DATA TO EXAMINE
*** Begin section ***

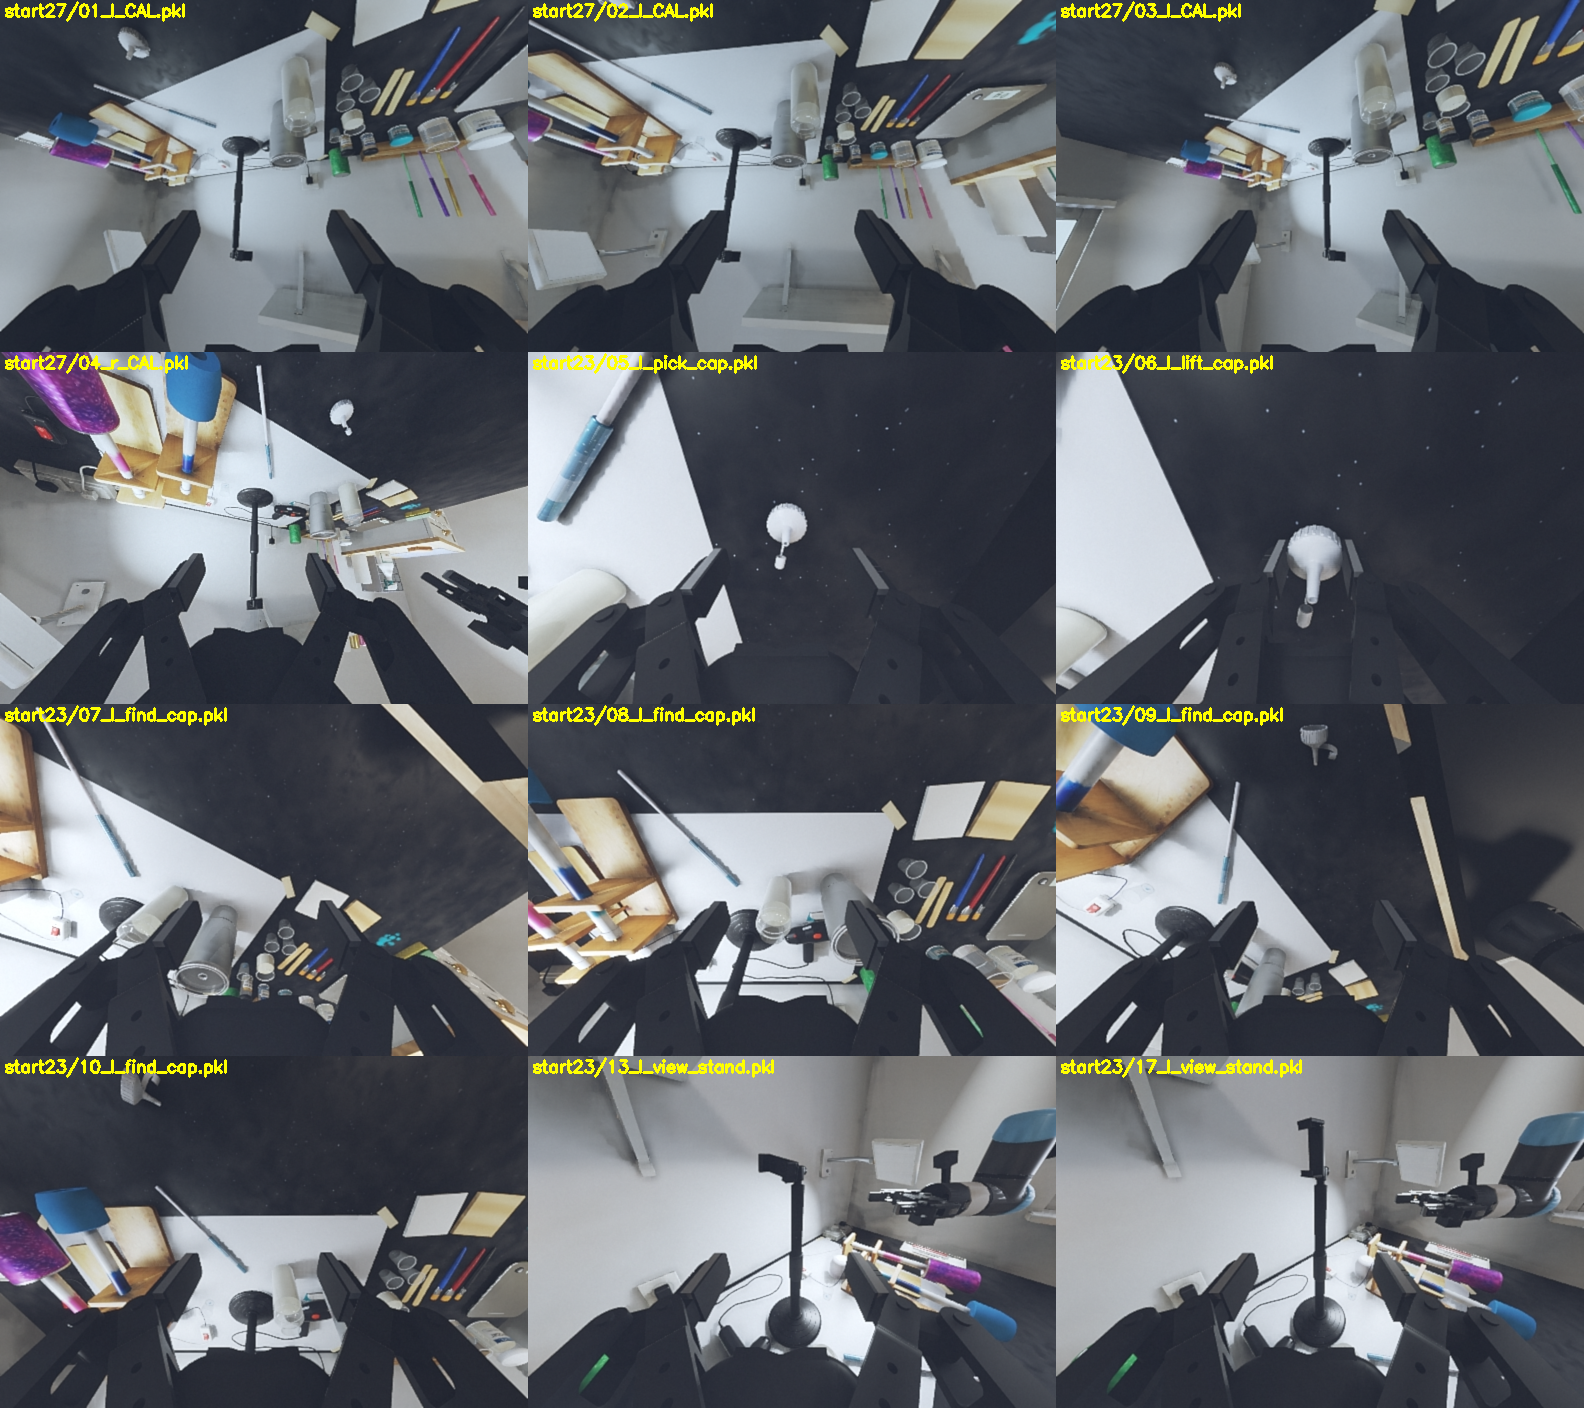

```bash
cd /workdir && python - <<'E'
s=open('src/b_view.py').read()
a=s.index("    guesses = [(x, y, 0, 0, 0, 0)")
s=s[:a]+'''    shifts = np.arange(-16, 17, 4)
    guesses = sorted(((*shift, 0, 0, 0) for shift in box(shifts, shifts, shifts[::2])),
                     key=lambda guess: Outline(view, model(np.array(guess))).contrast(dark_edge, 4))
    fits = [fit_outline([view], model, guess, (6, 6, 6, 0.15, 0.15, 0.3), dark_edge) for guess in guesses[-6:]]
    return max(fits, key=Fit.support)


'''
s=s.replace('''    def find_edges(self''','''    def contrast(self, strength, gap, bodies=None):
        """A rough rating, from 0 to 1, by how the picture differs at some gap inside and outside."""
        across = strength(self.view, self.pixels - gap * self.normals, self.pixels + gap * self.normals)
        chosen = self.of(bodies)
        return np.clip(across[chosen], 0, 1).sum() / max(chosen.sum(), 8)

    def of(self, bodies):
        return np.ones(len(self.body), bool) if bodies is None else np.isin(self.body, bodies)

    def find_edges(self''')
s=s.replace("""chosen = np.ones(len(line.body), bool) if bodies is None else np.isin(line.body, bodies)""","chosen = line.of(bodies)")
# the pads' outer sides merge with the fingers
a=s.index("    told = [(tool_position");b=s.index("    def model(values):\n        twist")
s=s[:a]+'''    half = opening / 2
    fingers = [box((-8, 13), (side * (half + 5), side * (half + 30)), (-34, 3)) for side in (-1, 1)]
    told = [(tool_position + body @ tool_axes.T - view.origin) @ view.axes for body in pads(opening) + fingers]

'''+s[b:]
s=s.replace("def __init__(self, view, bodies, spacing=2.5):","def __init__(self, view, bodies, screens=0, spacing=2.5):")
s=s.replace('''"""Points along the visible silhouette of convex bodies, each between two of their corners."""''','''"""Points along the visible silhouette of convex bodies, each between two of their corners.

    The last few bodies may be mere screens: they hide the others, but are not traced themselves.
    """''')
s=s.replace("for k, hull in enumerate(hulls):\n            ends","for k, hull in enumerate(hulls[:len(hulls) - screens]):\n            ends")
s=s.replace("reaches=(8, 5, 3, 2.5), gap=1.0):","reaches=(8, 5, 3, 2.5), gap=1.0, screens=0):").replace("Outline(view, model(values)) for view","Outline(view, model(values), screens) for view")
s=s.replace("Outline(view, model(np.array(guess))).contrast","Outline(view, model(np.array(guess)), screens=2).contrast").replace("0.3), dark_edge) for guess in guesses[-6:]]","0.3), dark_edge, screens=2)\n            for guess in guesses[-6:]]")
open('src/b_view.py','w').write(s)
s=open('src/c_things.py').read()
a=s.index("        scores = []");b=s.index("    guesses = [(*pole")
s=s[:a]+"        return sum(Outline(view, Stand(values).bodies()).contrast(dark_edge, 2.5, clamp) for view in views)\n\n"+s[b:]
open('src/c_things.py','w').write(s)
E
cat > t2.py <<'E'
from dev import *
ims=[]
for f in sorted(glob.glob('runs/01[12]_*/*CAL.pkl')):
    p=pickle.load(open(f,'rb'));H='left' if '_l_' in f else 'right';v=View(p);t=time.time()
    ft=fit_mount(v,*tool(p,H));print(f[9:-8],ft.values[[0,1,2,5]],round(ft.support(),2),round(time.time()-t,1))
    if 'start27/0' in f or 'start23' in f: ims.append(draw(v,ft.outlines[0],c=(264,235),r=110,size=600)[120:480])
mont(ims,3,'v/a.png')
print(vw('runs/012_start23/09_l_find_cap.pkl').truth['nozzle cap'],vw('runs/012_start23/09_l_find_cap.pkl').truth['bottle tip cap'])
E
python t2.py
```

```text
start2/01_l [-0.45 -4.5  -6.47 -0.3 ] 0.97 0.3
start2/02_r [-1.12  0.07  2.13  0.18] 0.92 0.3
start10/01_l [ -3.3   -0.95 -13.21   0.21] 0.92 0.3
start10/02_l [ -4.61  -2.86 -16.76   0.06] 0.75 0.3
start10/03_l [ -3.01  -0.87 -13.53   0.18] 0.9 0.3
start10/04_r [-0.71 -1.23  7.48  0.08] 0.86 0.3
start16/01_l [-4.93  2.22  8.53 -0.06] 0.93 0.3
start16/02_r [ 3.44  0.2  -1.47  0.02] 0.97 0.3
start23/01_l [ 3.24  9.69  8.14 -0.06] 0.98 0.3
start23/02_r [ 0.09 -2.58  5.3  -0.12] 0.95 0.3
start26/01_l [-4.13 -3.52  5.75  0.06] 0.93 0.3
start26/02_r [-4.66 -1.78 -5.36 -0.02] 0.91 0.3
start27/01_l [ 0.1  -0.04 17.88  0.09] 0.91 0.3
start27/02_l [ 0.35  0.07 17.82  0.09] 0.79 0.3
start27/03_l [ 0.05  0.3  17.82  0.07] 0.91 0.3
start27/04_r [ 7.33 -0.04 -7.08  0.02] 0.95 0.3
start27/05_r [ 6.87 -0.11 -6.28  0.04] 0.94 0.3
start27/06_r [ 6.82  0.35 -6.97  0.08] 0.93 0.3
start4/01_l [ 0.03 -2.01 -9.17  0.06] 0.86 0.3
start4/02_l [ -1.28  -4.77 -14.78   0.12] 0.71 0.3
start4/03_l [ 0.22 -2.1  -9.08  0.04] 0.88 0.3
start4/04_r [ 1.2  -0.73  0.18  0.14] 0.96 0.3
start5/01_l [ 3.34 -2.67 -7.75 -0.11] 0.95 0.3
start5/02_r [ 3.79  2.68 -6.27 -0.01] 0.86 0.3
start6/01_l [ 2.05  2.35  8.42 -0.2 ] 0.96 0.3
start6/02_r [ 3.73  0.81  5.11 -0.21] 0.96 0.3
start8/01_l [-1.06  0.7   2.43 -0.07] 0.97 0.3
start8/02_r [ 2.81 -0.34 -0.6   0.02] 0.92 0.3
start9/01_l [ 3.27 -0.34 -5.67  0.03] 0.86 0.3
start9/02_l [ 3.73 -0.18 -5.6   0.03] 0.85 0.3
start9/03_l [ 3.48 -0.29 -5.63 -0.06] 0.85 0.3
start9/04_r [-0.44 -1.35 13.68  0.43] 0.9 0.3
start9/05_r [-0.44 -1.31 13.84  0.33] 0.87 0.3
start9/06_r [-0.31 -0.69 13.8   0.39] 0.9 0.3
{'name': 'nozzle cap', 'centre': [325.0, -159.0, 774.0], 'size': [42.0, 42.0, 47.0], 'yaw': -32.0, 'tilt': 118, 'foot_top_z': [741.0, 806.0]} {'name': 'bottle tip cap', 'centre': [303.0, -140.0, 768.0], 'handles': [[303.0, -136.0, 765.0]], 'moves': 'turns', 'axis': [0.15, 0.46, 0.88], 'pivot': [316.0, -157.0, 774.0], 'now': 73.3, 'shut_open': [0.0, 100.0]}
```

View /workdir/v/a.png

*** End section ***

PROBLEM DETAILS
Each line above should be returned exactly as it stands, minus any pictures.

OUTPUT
```bash
cd /workdir && python - <<'E'
s=open('src/b_view.py').read()
a=s.index("    guesses = [(x, y, 0, 0, 0, 0)")
s=s[:a]+'''    shifts = np.arange(-16, 17, 4)
    guesses = sorted(((*shift, 0, 0, 0) for shift in box(shifts, shifts, shifts[::2])),
                     key=lambda guess: Outline(view, model(np.array(guess))).contrast(dark_edge, 4))
    fits = [fit_outline([view], model, guess, (6, 6, 6, 0.15, 0.15, 0.3), dark_edge) for guess in guesses[-6:]]
    return max(fits, key=Fit.support)


'''
s=s.replace('''    def find_edges(self''','''    def contrast(self, strength, gap, bodies=None):
        """A rough rating, from 0 to 1, by how the picture differs at some gap inside and outside."""
        across = strength(self.view, self.pixels - gap * self.normals, self.pixels + gap * self.normals)
        chosen = self.of(bodies)
        return np.clip(across[chosen], 0, 1).sum() / max(chosen.sum(), 8)

    def of(self, bodies):
        return np.ones(len(self.body), bool) if bodies is None else np.isin(self.body, bodies)

    def find_edges(self''')
s=s.replace("""chosen = np.ones(len(line.body), bool) if bodies is None else np.isin(line.body, bodies)""","chosen = line.of(bodies)")
# the pads' outer sides merge with the fingers
a=s.index("    told = [(tool_position");b=s.index("    def model(values):\n        twist")
s=s[:a]+'''    half = opening / 2
    fingers = [box((-8, 13), (side * (half + 5), side * (half + 30)), (-34, 3)) for side in (-1, 1)]
    told = [(tool_position + body @ tool_axes.T - view.origin) @ view.axes for body in pads(opening) + fingers]

'''+s[b:]
s=s.replace("def __init__(self, view, bodies, spacing=2.5):","def __init__(self, view, bodies, screens=0, spacing=2.5):")
s=s.replace('''"""Points along the visible silhouette of convex bodies, each between two of their corners."""''','''"""Points along the visible silhouette of convex bodies, each between two of their corners.

    The last few bodies may be mere screens: they hide the others, but are not traced themselves.
    """''')
s=s.replace("for k, hull in enumerate(hulls):\n            ends","for k, hull in enumerate(hulls[:len(hulls) - screens]):\n            ends")
s=s.replace("reaches=(8, 5, 3, 2.5), gap=1.0):","reaches=(8, 5, 3, 2.5), gap=1.0, screens=0):").replace("Outline(view, model(values)) for view","Outline(view, model(values), screens) for view")
s=s.replace("Outline(view, model(np.array(guess))).contrast","Outline(view, model(np.array(guess)), screens=2).contrast").replace("0.3), dark_edge) for guess in guesses[-6:]]","0.3), dark_edge, screens=2)\n            for guess in guesses[-6:]]")
open('src/b_view.py','w').write(s)
s=open('src/c_things.py').read()
a=s.index("        scores = []");b=s.index("    guesses = [(*pole")
s=s[:a]+"        return sum(Outline(view, Stand(values).bodies()).contrast(dark_edge, 2.5, clamp) for view in views)\n\n"+s[b:]
open('src/c_things.py','w').write(s)
E
cat > t2.py <<'E'
from dev import *
ims=[]
for f in sorted(glob.glob('runs/01[12]_*/*CAL.pkl')):
    p=pickle.load(open(f,'rb'));H='left' if '_l_' in f else 'right';v=View(p);t=time.time()
    ft=fit_mount(v,*tool(p,H));print(f[9:-8],ft.values[[0,1,2,5]],round(ft.support(),2),round(time.time()-t,1))
    if 'start27/0' in f or 'start23' in f: ims.append(draw(v,ft.outlines[0],c=(264,235),r=110,size=600)[120:480])
mont(ims,3,'v/a.png')
print(vw('runs/012_start23/09_l_find_cap.pkl').truth['nozzle cap'],vw('runs/012_start23/09_l_find_cap.pkl').truth['bottle tip cap'])
E
python t2.py
```

```text
start2/01_l [-0.45 -4.5  -6.47 -0.3 ] 0.97 0.3
start2/02_r [-1.12  0.07  2.13  0.18] 0.92 0.3
start10/01_l [ -3.3   -0.95 -13.21   0.21] 0.92 0.3
start10/02_l [ -4.61  -2.86 -16.76   0.06] 0.75 0.3
start10/03_l [ -3.01  -0.87 -13.53   0.18] 0.9 0.3
start10/04_r [-0.71 -1.23  7.48  0.08] 0.86 0.3
start16/01_l [-4.93  2.22  8.53 -0.06] 0.93 0.3
start16/02_r [ 3.44  0.2  -1.47  0.02] 0.97 0.3
start23/01_l [ 3.24  9.69  8.14 -0.06] 0.98 0.3
start23/02_r [ 0.09 -2.58  5.3  -0.12] 0.95 0.3
start26/01_l [-4.13 -3.52  5.75  0.06] 0.93 0.3
start26/02_r [-4.66 -1.78 -5.36 -0.02] 0.91 0.3
start27/01_l [ 0.1  -0.04 17.88  0.09] 0.91 0.3
start27/02_l [ 0.35  0.07 17.82  0.09] 0.79 0.3
start27/03_l [ 0.05  0.3  17.82  0.07] 0.91 0.3
start27/04_r [ 7.33 -0.04 -7.08  0.02] 0.95 0.3
start27/05_r [ 6.87 -0.11 -6.28  0.04] 0.94 0.3
start27/06_r [ 6.82  0.35 -6.97  0.08] 0.93 0.3
start4/01_l [ 0.03 -2.01 -9.17  0.06] 0.86 0.3
start4/02_l [ -1.28  -4.77 -14.78   0.12] 0.71 0.3
start4/03_l [ 0.22 -2.1  -9.08  0.04] 0.88 0.3
start4/04_r [ 1.2  -0.73  0.18  0.14] 0.96 0.3
start5/01_l [ 3.34 -2.67 -7.75 -0.11] 0.95 0.3
start5/02_r [ 3.79  2.68 -6.27 -0.01] 0.86 0.3
start6/01_l [ 2.05  2.35  8.42 -0.2 ] 0.96 0.3
start6/02_r [ 3.73  0.81  5.11 -0.21] 0.96 0.3
start8/01_l [-1.06  0.7   2.43 -0.07] 0.97 0.3
start8/02_r [ 2.81 -0.34 -0.6   0.02] 0.92 0.3
start9/01_l [ 3.27 -0.34 -5.67  0.03] 0.86 0.3
start9/02_l [ 3.73 -0.18 -5.6   0.03] 0.85 0.3
start9/03_l [ 3.48 -0.29 -5.63 -0.06] 0.85 0.3
start9/04_r [-0.44 -1.35 13.68  0.43] 0.9 0.3
start9/05_r [-0.44 -1.31 13.84  0.33] 0.87 0.3
start9/06_r [-0.31 -0.69 13.8   0.39] 0.9 0.3
{'name': 'nozzle cap', 'centre': [325.0, -159.0, 774.0], 'size': [42.0, 42.0, 47.0], 'yaw': -32.0, 'tilt': 118, 'foot_top_z': [741.0, 806.0]} {'name': 'bottle tip cap', 'centre': [303.0, -140.0, 768.0], 'handles': [[303.0, -136.0, 765.0]], 'moves': 'turns', 'axis': [0.15, 0.46, 0.88], 'pivot': [316.0, -157.0, 774.0], 'now': 73.3, 'shut_open': [0.0, 100.0]}
```

View /workdir/v/a.png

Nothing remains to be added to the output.